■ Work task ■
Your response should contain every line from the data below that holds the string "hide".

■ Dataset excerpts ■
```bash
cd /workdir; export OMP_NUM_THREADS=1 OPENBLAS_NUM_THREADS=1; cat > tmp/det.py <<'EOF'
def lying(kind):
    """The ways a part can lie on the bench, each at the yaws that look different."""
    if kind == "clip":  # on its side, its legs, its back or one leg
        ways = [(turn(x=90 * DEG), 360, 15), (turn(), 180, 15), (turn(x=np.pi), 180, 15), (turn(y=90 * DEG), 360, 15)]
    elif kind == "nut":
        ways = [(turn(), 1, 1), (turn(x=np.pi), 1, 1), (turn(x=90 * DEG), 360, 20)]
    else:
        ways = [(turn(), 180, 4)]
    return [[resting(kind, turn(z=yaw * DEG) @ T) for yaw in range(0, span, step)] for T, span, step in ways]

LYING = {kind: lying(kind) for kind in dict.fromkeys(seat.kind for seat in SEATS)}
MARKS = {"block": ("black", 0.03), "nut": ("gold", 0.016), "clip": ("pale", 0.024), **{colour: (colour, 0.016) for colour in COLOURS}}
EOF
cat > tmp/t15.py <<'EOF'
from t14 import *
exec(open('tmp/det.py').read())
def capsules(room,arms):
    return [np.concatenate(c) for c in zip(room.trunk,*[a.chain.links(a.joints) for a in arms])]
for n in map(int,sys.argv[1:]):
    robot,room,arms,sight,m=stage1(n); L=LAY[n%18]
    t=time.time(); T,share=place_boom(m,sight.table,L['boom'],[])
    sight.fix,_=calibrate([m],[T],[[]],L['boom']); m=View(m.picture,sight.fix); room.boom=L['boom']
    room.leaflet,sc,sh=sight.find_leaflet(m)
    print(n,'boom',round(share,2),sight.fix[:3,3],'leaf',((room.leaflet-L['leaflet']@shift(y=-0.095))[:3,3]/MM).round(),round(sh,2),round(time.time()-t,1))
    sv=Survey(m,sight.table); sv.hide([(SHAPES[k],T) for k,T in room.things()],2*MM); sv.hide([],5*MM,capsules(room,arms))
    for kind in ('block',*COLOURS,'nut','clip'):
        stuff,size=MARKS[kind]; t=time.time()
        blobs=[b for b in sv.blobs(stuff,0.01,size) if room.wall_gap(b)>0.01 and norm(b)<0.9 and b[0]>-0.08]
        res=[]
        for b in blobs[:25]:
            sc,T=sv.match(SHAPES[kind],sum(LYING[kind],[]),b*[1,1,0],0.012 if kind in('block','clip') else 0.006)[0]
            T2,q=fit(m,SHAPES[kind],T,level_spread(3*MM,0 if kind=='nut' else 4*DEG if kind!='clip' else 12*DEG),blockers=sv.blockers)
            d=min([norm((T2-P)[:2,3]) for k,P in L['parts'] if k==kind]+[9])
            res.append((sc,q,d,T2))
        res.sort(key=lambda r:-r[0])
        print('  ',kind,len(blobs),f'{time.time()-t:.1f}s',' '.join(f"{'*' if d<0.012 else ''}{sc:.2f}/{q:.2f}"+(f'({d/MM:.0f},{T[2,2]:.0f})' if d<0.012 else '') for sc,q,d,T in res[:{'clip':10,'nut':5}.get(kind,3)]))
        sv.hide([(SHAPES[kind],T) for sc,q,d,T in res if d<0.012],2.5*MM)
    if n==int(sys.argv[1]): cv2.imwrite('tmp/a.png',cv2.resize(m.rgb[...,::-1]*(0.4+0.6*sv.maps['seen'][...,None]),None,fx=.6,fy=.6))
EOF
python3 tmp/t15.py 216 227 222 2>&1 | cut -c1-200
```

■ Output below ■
    sv=Survey(m,sight.table); sv.hide([(SHAPES[k],T) for k,T in room.things()],2*MM); sv.hide([],5*MM,capsules(room,arms))
        sv.hide([(SHAPES[kind],T) for sc,q,d,T in res if d<0.012],2.5*MM)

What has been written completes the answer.